Selon l'annonce officielle — un travail qui concerne chacun
Le Ministère de la Transformation numérique a annoncé le lancement d'un audit national des services publics et des prestations de l'État. Pendant le premier mois, tous les prestataires — des ministères centraux et des centres de prestation de services administratifs (ЦНАП) aux autorités locales et aux entreprises municipales — saisissent dans un système unique des données sur les documents, les tarifs, les délais, les statistiques de demandes et les motifs de refus. Il ne s'agit pas d'une réforme administrative routinière — c'est une étape fondamentale vers un État plus transparent et plus rapide.
Ce que l'audit vérifiera et le rôle de l'IA
Après la collecte des données, vient l'analyse. Selon le plan, l'intelligence artificielle contrôlera les services pour détecter les doublons et les procédures obsolètes. Sur la base de cette analyse, une feuille de route sera élaborée : quels services simplifier, migrer en ligne ou supprimer. Cette séquence est une pratique courante dans les pays qui modernisent leurs services publics, mais pour l'Ukraine il y a un objectif supplémentaire important : réduire le temps et les coûts pour les citoyens et les entreprises et améliorer l'efficacité de la gouvernance dans le contexte de la guerre.

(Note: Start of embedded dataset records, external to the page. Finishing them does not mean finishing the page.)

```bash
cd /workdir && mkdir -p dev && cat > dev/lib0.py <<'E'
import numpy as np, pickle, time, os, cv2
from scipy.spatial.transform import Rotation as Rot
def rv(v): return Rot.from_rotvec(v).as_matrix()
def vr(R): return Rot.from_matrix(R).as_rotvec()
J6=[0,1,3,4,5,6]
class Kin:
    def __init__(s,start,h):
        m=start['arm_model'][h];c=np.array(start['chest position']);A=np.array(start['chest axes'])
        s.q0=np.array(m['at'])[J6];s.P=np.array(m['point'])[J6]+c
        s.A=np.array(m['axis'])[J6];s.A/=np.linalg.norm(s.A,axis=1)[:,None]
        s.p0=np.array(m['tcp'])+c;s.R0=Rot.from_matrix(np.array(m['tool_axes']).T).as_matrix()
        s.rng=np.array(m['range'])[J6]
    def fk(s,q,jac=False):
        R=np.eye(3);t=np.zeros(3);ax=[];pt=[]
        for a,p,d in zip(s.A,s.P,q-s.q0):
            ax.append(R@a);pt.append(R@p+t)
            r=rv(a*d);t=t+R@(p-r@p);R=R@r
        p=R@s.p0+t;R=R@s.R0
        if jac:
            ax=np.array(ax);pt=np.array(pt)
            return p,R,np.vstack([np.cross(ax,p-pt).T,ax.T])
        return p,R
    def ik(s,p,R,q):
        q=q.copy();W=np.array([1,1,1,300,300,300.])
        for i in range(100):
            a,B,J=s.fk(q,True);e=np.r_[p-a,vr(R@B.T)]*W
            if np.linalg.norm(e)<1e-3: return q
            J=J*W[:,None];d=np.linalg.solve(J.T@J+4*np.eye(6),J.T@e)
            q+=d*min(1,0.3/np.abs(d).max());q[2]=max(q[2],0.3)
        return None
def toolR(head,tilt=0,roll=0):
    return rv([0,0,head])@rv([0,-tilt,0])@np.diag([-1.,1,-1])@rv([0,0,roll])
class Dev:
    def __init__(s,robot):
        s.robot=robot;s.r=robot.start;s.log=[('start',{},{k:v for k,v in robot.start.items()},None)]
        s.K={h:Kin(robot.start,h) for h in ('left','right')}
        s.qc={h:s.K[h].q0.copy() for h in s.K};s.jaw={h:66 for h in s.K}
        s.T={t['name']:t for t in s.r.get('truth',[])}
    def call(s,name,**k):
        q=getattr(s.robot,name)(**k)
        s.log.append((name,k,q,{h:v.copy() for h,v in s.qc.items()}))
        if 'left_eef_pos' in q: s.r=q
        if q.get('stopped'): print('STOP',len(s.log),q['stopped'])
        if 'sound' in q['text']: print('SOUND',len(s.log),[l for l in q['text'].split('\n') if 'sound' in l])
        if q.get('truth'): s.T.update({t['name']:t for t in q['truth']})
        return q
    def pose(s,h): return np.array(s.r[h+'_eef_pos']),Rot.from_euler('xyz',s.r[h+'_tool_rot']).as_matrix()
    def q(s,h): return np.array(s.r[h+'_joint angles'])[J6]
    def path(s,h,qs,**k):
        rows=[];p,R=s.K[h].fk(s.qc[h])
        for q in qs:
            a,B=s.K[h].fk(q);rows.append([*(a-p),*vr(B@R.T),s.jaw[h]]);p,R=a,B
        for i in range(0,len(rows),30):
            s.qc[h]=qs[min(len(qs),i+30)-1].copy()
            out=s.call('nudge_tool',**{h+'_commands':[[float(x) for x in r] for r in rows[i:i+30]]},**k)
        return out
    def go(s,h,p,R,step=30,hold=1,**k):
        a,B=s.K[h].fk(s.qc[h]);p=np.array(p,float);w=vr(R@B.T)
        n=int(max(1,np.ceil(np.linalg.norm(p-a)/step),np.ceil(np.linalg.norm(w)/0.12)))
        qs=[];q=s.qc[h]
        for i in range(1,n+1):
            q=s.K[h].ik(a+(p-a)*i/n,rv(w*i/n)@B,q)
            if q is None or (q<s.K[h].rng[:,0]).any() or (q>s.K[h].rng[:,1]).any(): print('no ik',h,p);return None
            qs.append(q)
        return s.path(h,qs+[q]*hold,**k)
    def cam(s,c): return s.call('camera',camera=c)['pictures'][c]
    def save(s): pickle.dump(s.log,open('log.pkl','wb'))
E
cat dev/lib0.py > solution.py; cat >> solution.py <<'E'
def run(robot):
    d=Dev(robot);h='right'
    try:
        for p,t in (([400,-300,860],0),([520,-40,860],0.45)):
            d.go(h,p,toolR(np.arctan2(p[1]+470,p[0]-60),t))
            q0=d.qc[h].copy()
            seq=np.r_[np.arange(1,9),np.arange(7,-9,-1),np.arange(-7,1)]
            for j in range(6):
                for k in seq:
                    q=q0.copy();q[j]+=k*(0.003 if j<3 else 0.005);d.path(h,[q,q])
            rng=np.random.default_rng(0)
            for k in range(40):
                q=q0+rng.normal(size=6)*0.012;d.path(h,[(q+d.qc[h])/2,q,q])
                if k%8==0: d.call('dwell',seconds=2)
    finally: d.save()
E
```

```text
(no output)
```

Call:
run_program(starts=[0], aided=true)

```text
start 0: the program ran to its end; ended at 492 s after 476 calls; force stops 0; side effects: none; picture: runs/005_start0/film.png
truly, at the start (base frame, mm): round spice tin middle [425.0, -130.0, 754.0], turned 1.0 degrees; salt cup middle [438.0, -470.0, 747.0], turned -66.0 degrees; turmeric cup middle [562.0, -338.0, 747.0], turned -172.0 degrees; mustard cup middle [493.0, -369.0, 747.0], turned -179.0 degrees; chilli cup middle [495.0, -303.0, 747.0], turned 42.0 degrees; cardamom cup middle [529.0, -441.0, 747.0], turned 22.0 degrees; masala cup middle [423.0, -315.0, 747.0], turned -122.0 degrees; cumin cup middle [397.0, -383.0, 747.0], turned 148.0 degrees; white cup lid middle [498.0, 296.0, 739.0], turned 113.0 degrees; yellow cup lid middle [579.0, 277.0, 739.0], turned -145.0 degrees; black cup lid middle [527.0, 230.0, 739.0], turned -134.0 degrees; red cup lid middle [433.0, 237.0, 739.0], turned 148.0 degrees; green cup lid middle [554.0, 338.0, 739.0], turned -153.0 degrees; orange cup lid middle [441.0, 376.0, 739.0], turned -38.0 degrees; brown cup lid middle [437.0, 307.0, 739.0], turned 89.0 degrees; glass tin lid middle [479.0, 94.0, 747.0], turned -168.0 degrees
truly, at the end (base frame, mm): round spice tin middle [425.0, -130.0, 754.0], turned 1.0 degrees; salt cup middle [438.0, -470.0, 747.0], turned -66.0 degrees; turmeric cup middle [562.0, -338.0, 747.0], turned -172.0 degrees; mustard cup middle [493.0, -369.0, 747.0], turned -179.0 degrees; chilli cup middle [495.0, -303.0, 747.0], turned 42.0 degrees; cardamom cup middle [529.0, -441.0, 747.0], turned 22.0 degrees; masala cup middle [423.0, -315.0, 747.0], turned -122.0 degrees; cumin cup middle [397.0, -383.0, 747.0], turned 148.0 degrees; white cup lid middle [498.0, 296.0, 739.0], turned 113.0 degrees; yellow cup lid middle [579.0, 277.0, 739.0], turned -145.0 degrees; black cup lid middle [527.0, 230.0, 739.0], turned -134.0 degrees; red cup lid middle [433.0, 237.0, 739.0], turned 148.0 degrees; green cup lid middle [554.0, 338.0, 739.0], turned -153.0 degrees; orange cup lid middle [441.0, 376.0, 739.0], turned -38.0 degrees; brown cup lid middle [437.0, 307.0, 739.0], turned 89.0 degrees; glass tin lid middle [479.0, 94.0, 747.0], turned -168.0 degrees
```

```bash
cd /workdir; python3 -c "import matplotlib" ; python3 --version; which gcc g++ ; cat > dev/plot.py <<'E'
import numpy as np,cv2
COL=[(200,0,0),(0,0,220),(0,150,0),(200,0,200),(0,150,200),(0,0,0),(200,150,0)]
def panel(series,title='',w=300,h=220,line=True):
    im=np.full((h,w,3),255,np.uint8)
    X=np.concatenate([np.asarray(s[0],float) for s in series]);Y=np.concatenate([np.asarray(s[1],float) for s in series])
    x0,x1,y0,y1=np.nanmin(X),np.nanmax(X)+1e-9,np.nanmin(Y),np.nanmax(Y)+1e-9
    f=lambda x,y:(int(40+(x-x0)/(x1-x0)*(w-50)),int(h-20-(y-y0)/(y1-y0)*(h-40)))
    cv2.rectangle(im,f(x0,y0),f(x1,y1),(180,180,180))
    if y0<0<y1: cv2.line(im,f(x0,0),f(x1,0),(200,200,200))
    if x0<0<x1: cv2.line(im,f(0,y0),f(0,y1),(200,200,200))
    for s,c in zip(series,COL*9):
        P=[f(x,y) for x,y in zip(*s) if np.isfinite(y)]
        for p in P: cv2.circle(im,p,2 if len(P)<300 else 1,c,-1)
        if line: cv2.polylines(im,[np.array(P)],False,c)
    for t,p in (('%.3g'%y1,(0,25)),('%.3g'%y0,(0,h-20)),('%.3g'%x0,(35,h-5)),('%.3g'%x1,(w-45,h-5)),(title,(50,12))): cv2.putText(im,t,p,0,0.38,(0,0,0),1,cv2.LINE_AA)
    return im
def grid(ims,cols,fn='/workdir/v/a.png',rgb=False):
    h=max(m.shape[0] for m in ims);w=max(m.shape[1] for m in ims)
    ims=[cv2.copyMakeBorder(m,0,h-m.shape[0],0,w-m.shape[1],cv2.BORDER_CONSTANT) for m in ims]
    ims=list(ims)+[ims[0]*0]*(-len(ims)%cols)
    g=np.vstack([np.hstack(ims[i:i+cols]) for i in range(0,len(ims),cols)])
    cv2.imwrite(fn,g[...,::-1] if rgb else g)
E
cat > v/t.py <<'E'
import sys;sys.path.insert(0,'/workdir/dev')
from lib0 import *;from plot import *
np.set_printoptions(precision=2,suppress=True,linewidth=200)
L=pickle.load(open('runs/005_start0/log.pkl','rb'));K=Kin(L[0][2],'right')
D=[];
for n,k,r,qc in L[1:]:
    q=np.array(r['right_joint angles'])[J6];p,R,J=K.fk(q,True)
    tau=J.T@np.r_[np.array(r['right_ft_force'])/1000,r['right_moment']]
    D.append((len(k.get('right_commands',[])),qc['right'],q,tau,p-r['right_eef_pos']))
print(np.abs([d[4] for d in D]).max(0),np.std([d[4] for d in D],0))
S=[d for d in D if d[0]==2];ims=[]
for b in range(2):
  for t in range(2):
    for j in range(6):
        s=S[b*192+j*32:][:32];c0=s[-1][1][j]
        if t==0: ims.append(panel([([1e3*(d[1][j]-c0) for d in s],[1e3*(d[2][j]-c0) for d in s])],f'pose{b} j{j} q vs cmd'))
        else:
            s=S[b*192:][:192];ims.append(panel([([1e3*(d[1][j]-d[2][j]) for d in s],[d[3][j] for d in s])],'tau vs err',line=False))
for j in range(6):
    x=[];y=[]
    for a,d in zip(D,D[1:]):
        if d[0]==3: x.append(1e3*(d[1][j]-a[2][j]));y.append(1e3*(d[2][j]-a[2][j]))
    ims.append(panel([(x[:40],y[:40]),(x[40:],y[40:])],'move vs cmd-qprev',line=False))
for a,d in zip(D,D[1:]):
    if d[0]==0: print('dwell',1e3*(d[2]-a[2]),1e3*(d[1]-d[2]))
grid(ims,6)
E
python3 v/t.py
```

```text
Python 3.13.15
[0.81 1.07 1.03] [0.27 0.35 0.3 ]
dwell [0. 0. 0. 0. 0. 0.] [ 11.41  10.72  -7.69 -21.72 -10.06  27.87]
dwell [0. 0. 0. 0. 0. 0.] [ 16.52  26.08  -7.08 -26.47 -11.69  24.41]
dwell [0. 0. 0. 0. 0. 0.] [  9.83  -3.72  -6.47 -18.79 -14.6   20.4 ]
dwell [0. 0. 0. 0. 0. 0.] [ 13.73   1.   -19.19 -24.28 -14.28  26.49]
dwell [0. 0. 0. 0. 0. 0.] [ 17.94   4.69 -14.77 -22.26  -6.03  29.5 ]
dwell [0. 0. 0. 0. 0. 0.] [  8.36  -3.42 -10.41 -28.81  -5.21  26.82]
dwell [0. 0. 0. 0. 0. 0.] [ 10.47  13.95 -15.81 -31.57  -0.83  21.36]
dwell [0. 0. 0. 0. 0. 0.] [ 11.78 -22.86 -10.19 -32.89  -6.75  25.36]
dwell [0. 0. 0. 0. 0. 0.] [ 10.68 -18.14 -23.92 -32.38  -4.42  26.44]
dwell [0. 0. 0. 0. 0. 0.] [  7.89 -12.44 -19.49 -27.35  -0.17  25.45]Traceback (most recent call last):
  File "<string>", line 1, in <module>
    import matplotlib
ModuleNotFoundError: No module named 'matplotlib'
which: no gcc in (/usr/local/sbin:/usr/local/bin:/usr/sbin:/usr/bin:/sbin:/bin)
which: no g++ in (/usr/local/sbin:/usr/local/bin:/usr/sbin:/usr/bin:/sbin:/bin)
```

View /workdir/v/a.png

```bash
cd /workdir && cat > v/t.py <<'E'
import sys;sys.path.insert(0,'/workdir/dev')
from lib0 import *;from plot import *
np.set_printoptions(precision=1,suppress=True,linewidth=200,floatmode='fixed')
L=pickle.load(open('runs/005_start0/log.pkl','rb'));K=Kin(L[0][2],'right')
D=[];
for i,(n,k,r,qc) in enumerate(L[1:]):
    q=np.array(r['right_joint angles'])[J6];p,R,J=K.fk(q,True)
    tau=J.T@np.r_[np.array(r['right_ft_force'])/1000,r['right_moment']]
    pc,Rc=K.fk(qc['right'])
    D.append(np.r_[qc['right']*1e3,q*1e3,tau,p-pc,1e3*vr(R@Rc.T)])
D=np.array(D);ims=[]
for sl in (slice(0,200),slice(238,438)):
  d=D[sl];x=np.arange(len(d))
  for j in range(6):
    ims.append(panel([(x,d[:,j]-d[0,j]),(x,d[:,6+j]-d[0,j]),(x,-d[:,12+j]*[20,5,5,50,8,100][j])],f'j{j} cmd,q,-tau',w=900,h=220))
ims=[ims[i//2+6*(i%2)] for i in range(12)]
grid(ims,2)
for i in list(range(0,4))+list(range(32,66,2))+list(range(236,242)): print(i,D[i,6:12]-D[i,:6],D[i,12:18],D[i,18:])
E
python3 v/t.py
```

"L'objectif de l'audit est de créer un catalogue numérique unique et un plan d'action clair, afin que les services deviennent plus rapides, moins coûteux et plus transparents pour les personnes et les entreprises."
— Ministère de la Transformation numérique de l'Ukraine
Conséquences pratiques pour les citoyens et les entreprises
En bref : moins de papiers, moins de files d'attente, moins de répétitions. La base unique devrait réduire le nombre d'exigences incohérentes entre les ministères et les bureaux locaux. Pour les entreprises, cela signifie des enregistrements plus rapides, l'obtention d'autorisations et le lancement de projets plus rapides ; pour les citoyens — des parcours simplifiés pour obtenir des attestations et moins de déplacements entre les administrations.
Contexte. Il n'existe actuellement aucune ressource unique regroupant les données sur tous les services publics et locaux, ce qui conduit à de nombreuses procédures redondantes. L'audit annoncé vise à combler cette lacune et à créer un catalogue numérique avec des indicateurs clés.
Mesures supplémentaires et signaux importants
L'initiative coïncide avec plusieurs autres décisions : Diia bascule vers les banques publiques pour le paiement des services publics, et le 10 janvier 2025 le portail a rétabli l'ouverture automatique des FOP. Ensemble, ces changements traduisent une tendance — les services publics sont transférés vers un écosystème numérique plus intégré et contrôlé.
Risques et questions ouvertes
L'audit ne produira des résultats que si la qualité des données, la préparation technique des organismes et la volonté politique d'appliquer la feuille de route sont au rendez-vous. Il convient également de surveiller les risques liés à l'automatisation : l'IA aidera à identifier les problèmes systémiques, mais les décisions de suppression ou de modification de services nécessitent un contrôle et une responsabilité humains.
Et ensuite ?
Les experts en gouvernance numérique soulignent : l'initiative a le potentiel d'économiser du temps et des ressources budgétaires et d'améliorer la qualité des services. Mais à présent la balle est dans le camp des autorités — les déclarations doivent se traduire en changements concrets dans les procédures et les services. La question de savoir si la discipline institutionnelle suffira à transformer le catalogue numérique en résultats tangibles est stratégique pour l'État et quotidienne pour chaque citoyen.